Being the largest financial service market in the world, Wall Street has been taking advantage of the positive momentum in the global economy and setting new trends. It is estimated that banking, finance, and insurance together generated total revenues of $4.73 trillion in 2020. Combined, financial services and insurance employed more than 7.3 million people at the end of last year.
Over the past year, financial stocks often outperformed the broad market, offering investors an average return of 83.3% that is much higher compared to the Russell 1000 index. While 2020 was recognized by stimulus funding, low interest rates, and credit concerns, 2021 will presumably see a revival of the U.S. economy.
Financial service stocks were among the hardest-hit investment instruments during the pandemic. But, here are three stocks that managed to recover and have the potential to help your portfolio generate better returns.

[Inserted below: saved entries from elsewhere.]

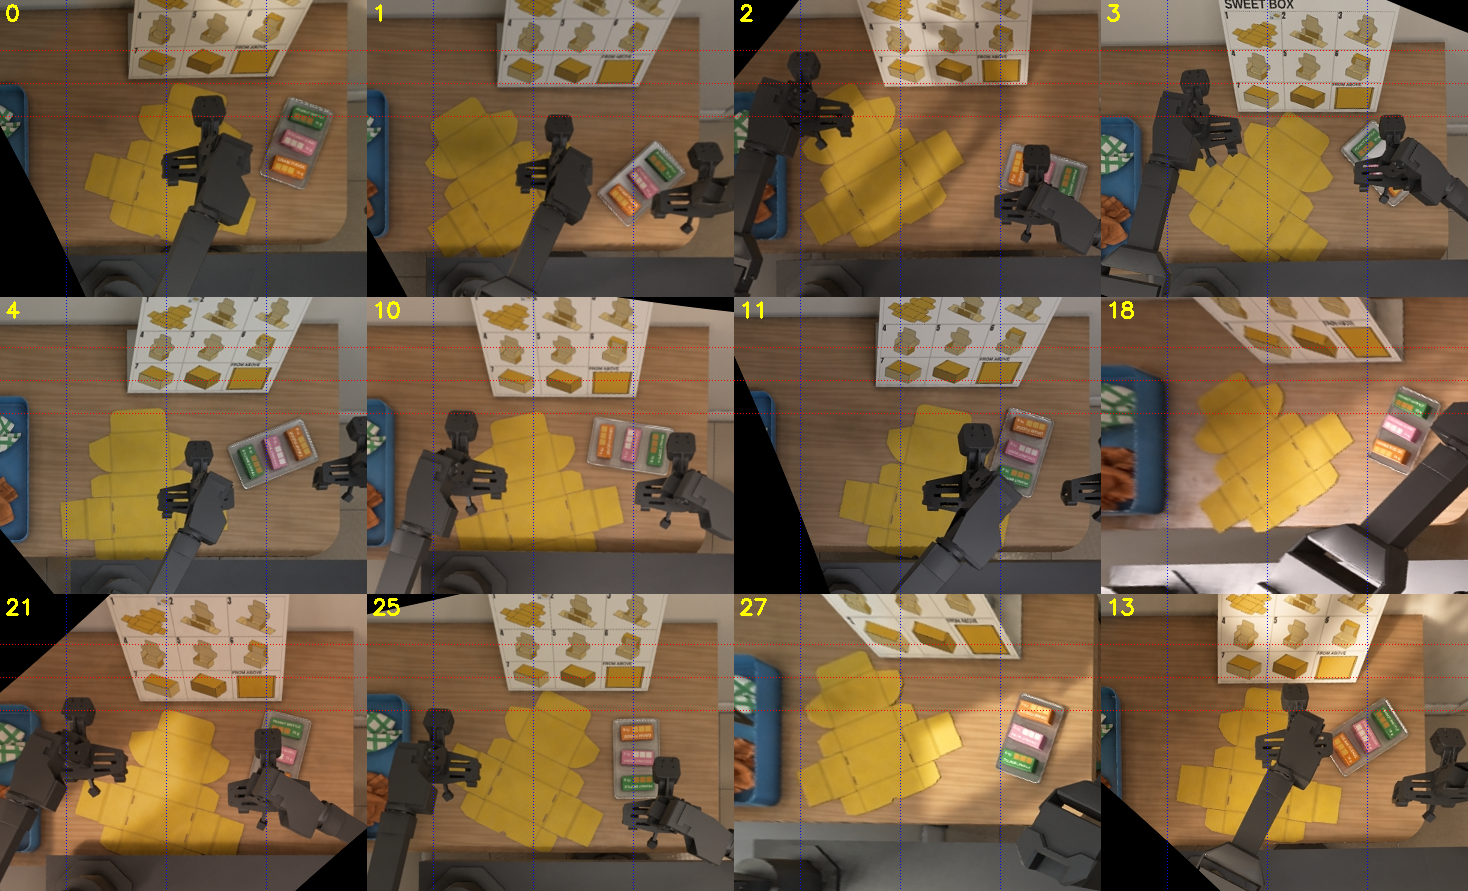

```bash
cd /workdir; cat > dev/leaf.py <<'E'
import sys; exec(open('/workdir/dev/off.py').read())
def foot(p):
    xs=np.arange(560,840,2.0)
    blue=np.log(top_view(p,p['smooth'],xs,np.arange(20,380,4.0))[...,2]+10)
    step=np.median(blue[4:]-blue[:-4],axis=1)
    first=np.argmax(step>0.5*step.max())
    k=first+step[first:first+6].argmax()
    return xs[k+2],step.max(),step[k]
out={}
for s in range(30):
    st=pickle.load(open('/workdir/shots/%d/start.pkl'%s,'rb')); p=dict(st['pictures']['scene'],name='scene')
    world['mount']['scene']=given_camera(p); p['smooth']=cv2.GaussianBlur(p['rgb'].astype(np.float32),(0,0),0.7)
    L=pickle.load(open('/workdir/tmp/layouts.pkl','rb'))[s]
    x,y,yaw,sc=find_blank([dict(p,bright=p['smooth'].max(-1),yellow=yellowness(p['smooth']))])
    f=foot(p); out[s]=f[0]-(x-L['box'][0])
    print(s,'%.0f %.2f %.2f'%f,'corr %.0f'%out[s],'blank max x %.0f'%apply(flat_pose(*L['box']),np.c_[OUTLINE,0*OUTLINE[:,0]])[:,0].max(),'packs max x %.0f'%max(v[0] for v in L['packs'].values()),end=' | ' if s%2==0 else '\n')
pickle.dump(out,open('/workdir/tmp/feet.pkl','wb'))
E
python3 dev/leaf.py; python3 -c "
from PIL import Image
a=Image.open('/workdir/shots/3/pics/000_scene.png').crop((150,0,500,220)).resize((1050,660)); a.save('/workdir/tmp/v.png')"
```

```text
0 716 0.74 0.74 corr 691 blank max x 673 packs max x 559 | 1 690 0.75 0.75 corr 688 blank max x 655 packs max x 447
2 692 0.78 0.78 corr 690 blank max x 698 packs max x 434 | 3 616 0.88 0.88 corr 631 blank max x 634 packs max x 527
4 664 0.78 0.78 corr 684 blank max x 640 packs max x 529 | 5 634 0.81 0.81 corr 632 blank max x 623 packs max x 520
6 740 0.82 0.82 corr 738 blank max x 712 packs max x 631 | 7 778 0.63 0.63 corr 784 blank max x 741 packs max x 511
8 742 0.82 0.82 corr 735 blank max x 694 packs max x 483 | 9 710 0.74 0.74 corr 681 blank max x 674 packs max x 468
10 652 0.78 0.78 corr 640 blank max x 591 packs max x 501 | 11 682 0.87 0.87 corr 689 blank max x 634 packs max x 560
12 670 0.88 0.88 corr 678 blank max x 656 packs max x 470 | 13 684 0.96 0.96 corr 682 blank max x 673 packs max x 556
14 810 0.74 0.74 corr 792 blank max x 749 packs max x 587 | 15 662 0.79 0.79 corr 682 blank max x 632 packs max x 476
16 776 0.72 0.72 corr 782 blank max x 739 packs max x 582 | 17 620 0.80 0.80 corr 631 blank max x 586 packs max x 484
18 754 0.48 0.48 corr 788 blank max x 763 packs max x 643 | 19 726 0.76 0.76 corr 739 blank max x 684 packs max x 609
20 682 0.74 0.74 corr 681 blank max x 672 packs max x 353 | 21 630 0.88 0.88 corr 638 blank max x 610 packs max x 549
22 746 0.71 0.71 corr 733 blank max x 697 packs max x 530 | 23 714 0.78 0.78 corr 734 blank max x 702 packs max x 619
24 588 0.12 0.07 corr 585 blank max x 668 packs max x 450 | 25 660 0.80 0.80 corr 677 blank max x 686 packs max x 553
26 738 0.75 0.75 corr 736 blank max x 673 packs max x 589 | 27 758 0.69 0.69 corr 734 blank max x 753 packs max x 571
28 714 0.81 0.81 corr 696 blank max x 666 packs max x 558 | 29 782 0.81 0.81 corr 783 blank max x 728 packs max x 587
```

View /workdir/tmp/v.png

JPMorgan Chase (NYSE: JPM) is the largest US bank in terms of asset value. At the current price, the company’s stock is a good value investment since it has appreciated more than three-fold from the beginning of 2010 to the end of 2020. JPMorgan has performed better than its peers during recessions and the trend was maintained during the pandemic also.
The New York-based investment bank reported strong first-quarter results as the management released $5.2 billion of credit loss reserves. The stock is expected to get a further boost from the planned $30-billion share buyback. Analysts expect JPMorgan’s earnings to grow 30% this year.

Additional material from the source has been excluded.